The prolonged laughter of my West Coast classmates only
increased following my lame-ass explanation:
“Where I come
from, that morning sky said “Rain.”
I have lived here for over forty years. And despite that extended period of
relocation, one glimpse at that ominous morning murkiness still has me
responding,
“I better stay inside, because that rain is going to come
down any minute!”
Fooling myself for the…well, way, way, way more than twice.
I guess, though I am unquestionably from here now, my reactive conditioning is
still entirely not.
And most likely, it would appear, it never will be.
Writer’s Note: I was planning to write something else today,
but the prospect of doing so felt like more than I could handle, and I was frankly
anxious about successfully pulling it off.

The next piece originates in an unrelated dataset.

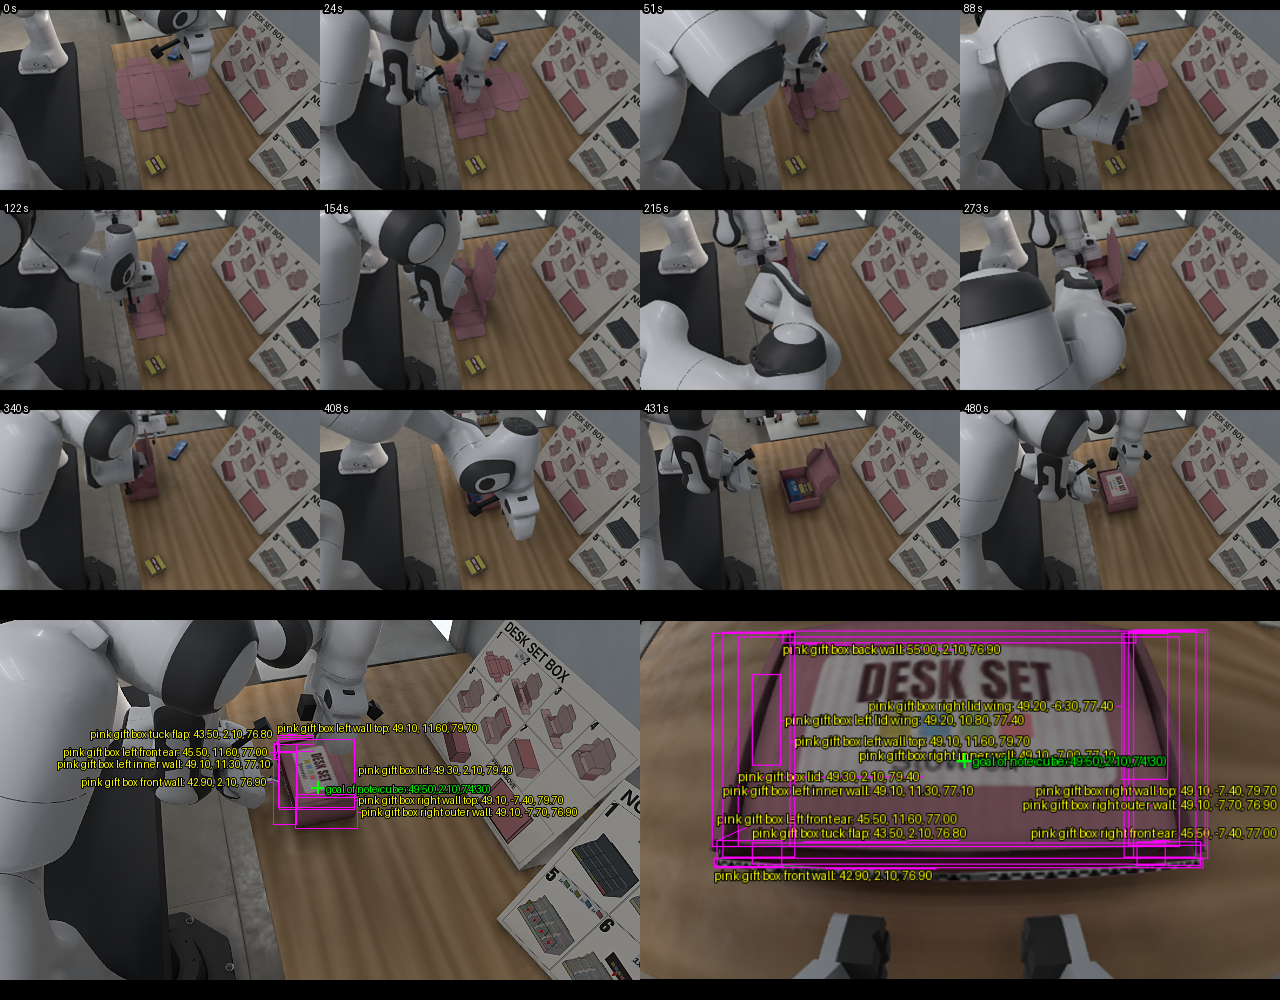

You see that? Even when you’re not writing for money, you
are still confronted with pressure and stress.
The difference is that that, unlike when I was working, the pressure and
stress are entirely self-determined.
Now I get to
decide what I want to challenge myself with, or in this case, what I decide to hold
off on for at least another day. I am
not “wimping out.” I am simply monitoring
my personal situation.
I know recent
“converts” tend to oversell their newfound “enlightenment”, but this
“retirement thing” provides some definite liberating advantages.
Not to rub it in,
working people who make money and actually do things, but this arrangement is
pretty good too. I have never been a
positive person, but I am beginning to feel positive about entirely opting
out.
I have a feeling that actual
positive people will see that a misplaced application of the “Positive Outlook.”
They could be right.
On the other hand,
They could be
jealous.
2 comments:
Reminds me of a friend interviewing for a job in Florida, who turned on the evening news and saw a weather forecaster warn people that, with the temp dropping (below 60, I think), it was unwise to go out in a bathing suit.
My own weather forecasting skills were honed in upstate New York. They work great in England.
wg
Your blog, your choice! You choose what to write and what not to write. And when retired, you can easily put off till tomorrow, or forever, since there's only one deadline now. Enjoy your moments and make them count - like you need that lecture!